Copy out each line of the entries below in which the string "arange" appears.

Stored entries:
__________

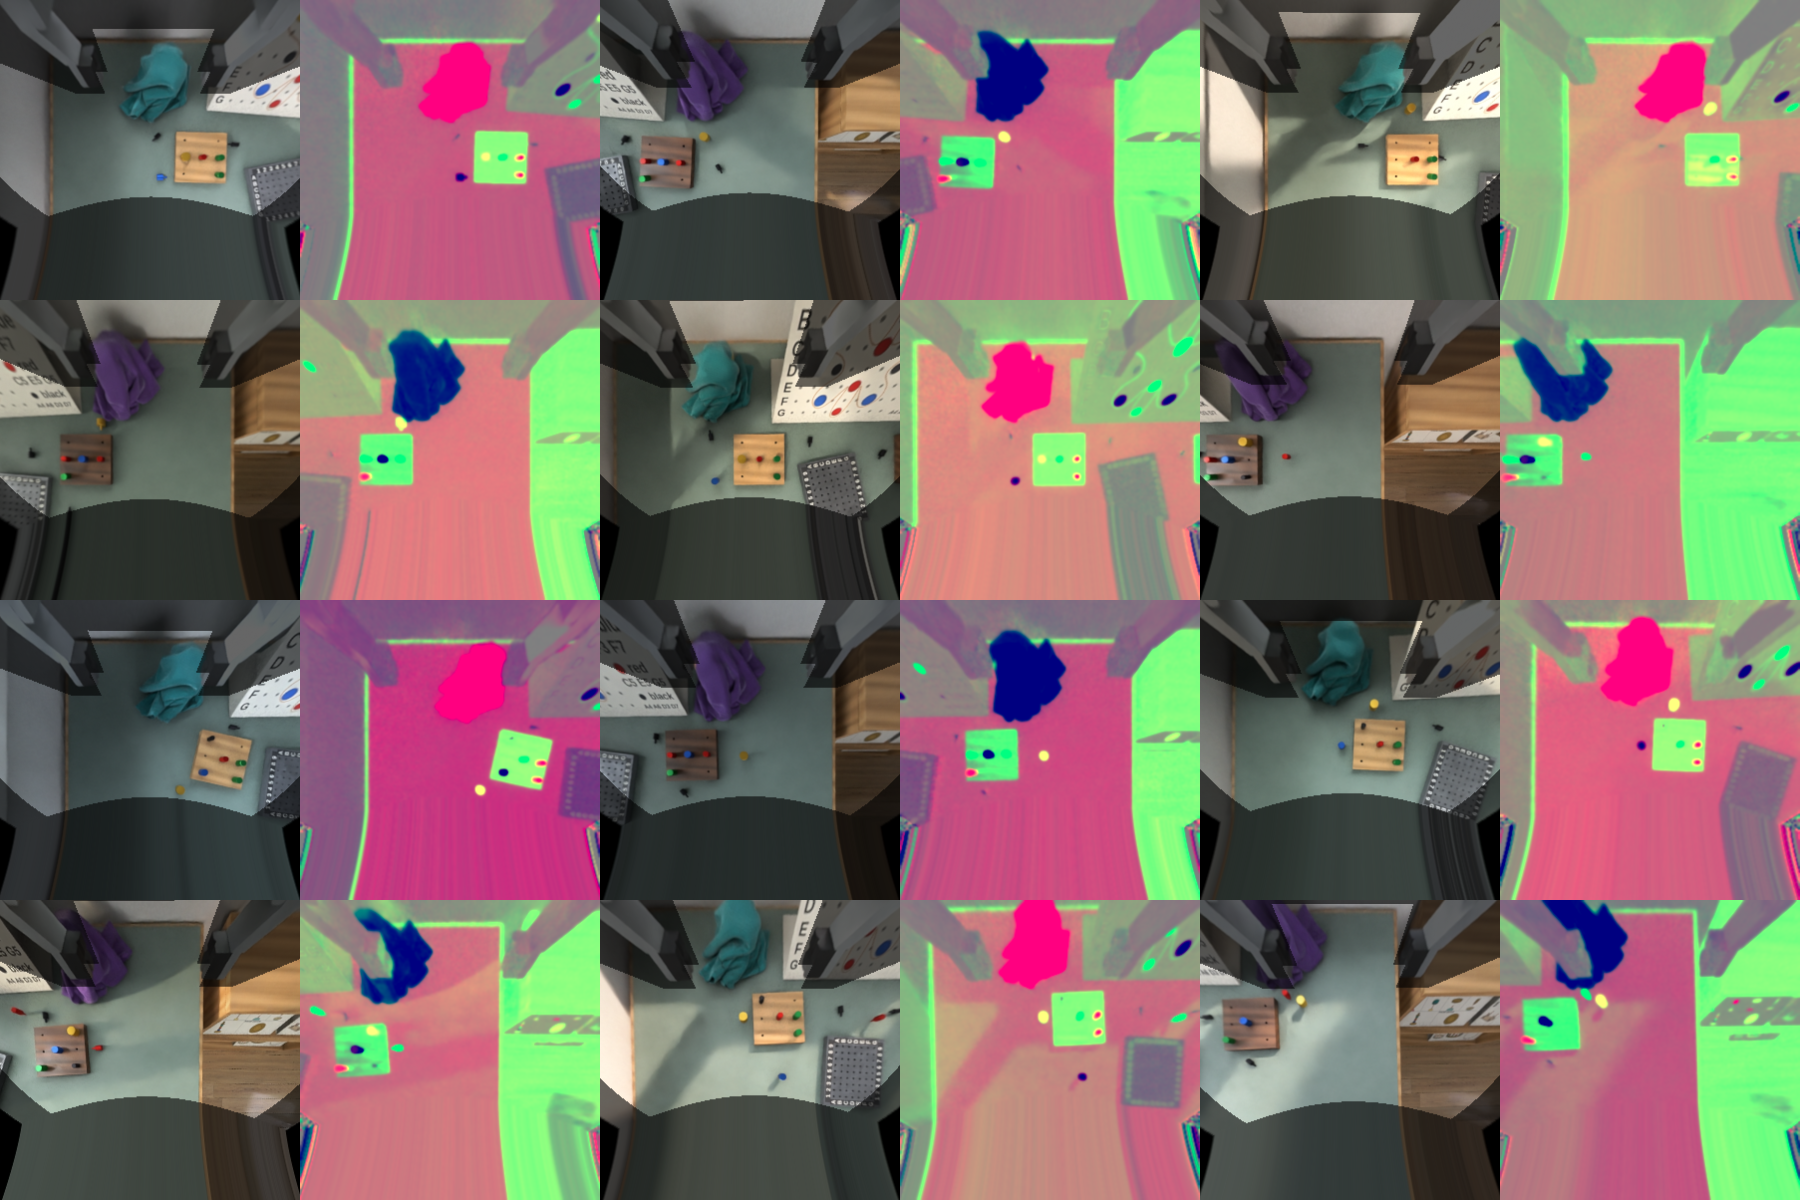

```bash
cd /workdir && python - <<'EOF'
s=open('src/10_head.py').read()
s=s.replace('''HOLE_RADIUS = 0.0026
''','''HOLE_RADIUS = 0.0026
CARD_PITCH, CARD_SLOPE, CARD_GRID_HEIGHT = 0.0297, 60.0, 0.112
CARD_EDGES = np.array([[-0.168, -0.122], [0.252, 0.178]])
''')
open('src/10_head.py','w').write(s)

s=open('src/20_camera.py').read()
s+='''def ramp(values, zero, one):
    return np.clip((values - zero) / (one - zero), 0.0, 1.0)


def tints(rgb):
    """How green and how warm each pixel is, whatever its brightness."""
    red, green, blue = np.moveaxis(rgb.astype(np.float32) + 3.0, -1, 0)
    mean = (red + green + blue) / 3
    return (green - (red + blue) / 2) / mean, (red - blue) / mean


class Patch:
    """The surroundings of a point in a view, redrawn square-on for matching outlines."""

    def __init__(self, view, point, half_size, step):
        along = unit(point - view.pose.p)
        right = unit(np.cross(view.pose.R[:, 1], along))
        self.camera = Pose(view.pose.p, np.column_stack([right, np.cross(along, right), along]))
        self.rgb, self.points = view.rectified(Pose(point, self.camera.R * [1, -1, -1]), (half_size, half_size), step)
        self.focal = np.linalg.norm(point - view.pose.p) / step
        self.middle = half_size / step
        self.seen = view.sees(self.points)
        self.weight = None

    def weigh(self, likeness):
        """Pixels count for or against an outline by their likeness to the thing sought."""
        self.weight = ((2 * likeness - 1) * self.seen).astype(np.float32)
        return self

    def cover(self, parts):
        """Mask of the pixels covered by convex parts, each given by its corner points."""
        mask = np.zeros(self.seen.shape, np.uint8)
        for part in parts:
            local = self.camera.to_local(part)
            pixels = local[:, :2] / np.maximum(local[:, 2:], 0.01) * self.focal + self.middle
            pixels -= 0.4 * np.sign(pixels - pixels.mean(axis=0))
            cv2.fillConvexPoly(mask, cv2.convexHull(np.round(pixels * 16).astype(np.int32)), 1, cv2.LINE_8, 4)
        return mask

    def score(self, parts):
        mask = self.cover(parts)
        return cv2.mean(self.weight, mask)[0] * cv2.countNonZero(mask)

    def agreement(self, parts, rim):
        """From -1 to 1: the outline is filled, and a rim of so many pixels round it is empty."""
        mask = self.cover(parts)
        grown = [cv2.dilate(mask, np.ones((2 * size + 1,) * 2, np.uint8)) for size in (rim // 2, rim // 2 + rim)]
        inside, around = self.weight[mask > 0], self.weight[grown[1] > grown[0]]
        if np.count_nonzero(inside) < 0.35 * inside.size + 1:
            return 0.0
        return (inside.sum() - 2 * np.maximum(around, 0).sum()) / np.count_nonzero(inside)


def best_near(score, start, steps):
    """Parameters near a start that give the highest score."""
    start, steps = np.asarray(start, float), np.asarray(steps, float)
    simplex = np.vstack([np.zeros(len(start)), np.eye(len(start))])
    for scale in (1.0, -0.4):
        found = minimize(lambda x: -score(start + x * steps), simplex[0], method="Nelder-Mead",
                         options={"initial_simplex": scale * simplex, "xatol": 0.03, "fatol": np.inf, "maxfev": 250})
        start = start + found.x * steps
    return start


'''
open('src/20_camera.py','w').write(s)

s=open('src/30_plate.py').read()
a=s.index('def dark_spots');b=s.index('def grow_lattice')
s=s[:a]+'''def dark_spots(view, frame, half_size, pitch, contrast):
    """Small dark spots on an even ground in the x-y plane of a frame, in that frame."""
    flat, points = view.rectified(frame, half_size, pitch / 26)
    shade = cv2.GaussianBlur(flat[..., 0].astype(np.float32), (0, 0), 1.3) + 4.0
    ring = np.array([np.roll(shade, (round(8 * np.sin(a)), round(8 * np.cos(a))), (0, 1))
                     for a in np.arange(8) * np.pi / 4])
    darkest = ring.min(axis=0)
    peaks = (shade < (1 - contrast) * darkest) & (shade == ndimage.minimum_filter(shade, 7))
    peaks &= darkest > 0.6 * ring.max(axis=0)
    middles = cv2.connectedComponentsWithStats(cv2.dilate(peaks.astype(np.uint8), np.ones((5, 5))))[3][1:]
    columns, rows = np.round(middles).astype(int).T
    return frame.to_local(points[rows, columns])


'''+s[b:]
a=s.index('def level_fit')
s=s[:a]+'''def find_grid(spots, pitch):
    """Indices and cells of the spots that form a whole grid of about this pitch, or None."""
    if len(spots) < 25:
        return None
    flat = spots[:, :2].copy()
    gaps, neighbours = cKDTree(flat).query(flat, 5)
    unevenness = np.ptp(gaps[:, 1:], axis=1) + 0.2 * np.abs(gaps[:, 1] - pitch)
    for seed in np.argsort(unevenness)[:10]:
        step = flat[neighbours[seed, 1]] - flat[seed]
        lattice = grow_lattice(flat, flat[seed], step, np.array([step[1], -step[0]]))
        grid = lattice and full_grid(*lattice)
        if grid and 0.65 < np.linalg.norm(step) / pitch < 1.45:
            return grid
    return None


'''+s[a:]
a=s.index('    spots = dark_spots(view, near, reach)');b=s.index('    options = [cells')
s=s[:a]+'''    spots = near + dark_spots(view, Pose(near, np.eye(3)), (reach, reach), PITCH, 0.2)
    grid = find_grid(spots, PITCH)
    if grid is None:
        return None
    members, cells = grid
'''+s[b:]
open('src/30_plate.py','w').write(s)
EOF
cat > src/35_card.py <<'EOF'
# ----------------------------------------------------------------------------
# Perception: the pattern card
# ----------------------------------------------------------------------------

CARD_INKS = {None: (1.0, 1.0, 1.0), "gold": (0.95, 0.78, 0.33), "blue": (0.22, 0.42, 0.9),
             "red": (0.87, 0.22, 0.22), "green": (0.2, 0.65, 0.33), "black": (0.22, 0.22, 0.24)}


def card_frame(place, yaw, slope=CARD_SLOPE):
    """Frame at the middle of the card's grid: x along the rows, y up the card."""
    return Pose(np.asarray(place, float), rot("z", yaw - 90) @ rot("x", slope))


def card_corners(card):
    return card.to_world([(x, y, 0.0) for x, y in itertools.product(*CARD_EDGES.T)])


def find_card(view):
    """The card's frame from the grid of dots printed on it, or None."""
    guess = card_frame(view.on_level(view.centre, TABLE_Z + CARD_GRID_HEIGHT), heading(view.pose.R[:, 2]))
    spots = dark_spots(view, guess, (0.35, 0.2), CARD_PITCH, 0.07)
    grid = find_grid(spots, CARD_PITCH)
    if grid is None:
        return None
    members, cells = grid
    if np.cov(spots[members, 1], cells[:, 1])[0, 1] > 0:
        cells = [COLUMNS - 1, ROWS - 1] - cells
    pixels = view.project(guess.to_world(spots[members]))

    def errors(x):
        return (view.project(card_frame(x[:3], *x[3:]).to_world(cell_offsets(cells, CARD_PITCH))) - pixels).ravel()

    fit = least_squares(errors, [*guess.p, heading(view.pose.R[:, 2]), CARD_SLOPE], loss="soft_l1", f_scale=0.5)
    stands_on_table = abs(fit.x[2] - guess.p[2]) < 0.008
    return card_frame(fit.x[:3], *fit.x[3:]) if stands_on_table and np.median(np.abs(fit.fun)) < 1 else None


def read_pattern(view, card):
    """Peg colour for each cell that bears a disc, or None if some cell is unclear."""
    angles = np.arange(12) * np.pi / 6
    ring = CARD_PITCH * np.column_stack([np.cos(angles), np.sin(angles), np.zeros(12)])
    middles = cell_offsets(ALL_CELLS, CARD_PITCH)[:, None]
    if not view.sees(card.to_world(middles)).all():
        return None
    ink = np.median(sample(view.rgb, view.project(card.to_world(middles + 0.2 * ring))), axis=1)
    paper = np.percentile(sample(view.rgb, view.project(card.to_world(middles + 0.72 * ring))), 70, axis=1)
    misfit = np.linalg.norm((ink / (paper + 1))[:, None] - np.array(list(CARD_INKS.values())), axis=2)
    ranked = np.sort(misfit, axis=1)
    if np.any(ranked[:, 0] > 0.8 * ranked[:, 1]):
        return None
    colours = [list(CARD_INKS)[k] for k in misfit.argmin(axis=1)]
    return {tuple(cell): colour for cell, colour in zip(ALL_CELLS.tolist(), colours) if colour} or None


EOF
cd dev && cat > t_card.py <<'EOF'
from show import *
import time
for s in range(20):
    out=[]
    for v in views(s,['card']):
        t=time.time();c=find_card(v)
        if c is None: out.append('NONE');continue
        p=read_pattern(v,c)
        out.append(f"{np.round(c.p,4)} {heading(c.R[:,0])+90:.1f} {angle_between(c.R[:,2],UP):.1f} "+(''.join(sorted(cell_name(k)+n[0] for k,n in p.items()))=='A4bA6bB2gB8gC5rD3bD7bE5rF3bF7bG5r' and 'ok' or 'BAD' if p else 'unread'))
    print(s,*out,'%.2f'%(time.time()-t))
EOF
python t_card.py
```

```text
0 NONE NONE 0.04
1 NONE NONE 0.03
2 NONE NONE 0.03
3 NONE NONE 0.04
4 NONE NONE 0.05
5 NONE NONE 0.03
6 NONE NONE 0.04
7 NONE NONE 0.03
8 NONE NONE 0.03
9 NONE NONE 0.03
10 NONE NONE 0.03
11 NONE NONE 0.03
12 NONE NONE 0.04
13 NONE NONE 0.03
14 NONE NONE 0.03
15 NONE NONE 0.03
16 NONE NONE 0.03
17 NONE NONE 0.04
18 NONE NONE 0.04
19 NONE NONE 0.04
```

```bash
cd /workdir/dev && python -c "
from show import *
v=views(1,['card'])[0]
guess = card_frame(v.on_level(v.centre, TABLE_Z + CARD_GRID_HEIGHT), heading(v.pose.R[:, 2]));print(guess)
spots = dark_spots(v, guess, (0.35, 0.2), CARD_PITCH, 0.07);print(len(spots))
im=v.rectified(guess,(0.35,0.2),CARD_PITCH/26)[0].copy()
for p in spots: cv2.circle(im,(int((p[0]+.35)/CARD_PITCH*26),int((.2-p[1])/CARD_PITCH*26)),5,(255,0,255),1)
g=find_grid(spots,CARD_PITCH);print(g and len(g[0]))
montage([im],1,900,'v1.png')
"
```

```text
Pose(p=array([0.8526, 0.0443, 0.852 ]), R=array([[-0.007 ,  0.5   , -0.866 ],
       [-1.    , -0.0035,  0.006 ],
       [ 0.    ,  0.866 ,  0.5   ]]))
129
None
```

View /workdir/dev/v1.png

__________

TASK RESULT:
                     for a in np.arange(8) * np.pi / 4])
    angles = np.arange(12) * np.pi / 6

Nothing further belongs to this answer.